Speciale Settimana sociale/3: parla Matteo Loro
Matteo Loro, classe 1997, è al primo anno di mandato come animatore di comunità del Progetto Policoro, avviato nella nostra Diocesi nel 2018. È il più giovane dei tre delegati che, insieme con il nostro Vescovo, ha partecipato alle Settimane Sociali di Taranto.
Matteo, qual è l’aspetto che ti ha colpito di più alle Settimane Sociali di Taranto?

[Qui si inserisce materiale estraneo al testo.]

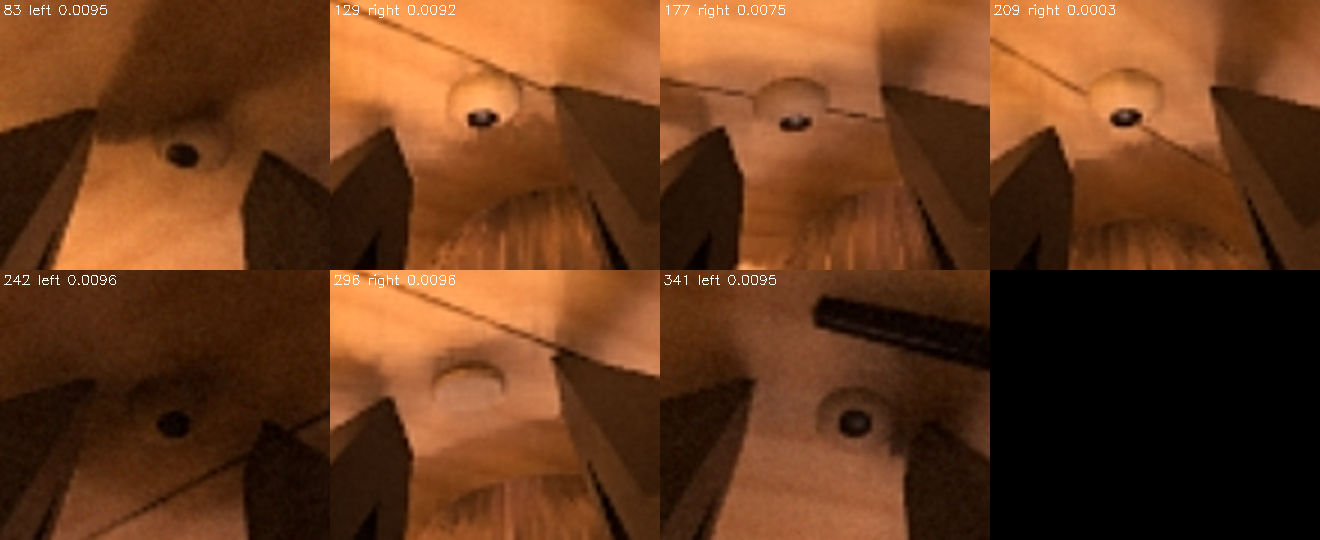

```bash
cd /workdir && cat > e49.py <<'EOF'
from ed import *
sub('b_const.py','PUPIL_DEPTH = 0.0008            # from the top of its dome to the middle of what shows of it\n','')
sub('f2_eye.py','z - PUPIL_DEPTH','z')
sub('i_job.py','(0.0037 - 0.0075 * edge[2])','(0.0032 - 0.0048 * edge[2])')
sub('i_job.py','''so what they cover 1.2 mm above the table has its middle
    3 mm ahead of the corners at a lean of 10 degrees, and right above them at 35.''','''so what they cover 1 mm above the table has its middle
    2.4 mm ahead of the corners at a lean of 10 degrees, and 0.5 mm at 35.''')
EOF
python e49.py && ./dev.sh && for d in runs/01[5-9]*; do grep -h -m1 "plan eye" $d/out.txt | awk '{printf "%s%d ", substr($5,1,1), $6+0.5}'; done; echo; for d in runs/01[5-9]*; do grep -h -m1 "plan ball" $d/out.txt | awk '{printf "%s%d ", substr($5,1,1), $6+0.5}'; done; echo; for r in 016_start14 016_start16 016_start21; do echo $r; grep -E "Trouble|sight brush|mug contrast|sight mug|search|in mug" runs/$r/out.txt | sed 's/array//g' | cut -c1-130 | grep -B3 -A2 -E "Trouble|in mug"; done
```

«Mi è rimasta impressa la quantità di persone riunite sotto l’unico interesse. Un mettersi in gioco, discutere, fare proposte, parlare, essere presenti in un momento storico come questo. Quattro giorni davvero profondi, in cui tutti gli ospiti sono stati fantastici, non ho avvertito parole di facciata, ma c’era sempre del cuore dietro a ogni intervento. Ma anche tanta rabbia nel vedere che la situazione non sta cambiando, ma sta andando in una direzione peggiore. E poi una frase che ci è stata ripetuta spesso: “Ci sono tanti giovani”. Ed è stato proprio così».
Appunto, circa un terzo dei partecipanti era under 35, questo riflette bene il vento di cambiamento, tra manifestazioni e svolte “green”, avvenute in questi ultimi anni. Perché i giovani hanno preso a cuore il tema ambientale?
«Abbiamo preso visione di quanto sta succedendo nel mondo, anche grazie alle informazioni che circolano. Oggi siamo molto più informati, per esempio, su cos’è l’Ilva, e sappiamo in che modo queste realtà lavorano. È probabile, invece, che la generazione precedente non abbia potuto usufruire di questi mezzi di informazione. Questa forte voglia di cambiamento dovrebbe nascere in tutti, perché dovremmo essere interessati a quello che respiriamo, mangiamo e tocchiamo: è il nostro mondo. Se l’ambiente in cui viviamo è bello e pulito, stiamo bene tutti. Alle Settimane Sociali abbiamo approfondito anche la realtà di Taranto, una città che vive in un ambiente inquinato, in cui a rimetterci la salute sono tutti: abbiamo parlato della mortalità infantile e dell’aumento di tumori nella popolazione. Dati impressionanti, che lasciano a bocca aperta e fanno riflettere. Proprio di fronte a situazioni di questo tipo, è il compito di tutti, soprattutto dei più giovani, prendere coscienza di questa situazione».
Tu, come animatore del Progetto Policoro, a cosa ti sei interessato?
«Mi sono interessato soprattutto alle tante idee lanciate dai relatori e ai gruppi di lavoro. Partecipato alla parte più educativa, ho sentito molti ragazzi che hanno fatto proposte concrete, sul territorio e nei quartieri in cui vivono, riguardo all’ambiente. Per esempio, una direttrice di una scuola in un paese in Puglia ha fatto risanare un intero quartiere, partendo dalla piantumazione degli alberi in una pizza e in diverse scuole. Ha notato che il verde stava sparendo, ha preso a cuore questa proposta, coinvolgendo altre scuole, ci ha creduto e ha fatto tornare a respirare il suo paese».
Nel quotidiano, come vivi il cambiamento?
«Prima di incolpare le gigantesche imprese, che inquinano tantissimo ed è sbagliato, dobbiamo essere noi, in primis, a cambiare il loro modo di vivere e lavorare. Se svolgono queste attività con successo vuol dire che hanno una forte domanda, ma se la domanda iniziasse a diminuire, anche loro si renderebbero conto che è il momento di cambiare direzione, prendendone una più ecologia e anche più economica. Personalmente, facendo l’educatore in una scuola, più di prima sto cercando di convincere i genitori a far portare ai bambini le borracce, al posto della bottiglietta di plastica. Ma anche a non rompere le posate e i bicchieri di plastica, per sprecarne il meno possibile. Per il cambiamento ci va ancora tanto tempo. La nostra generazione può proporre, far sentire la voce, ma il cambiamento vero arriverà solo dal momento in cui insieme si deciderà di fare scelte diverse. Per il bene di tutti».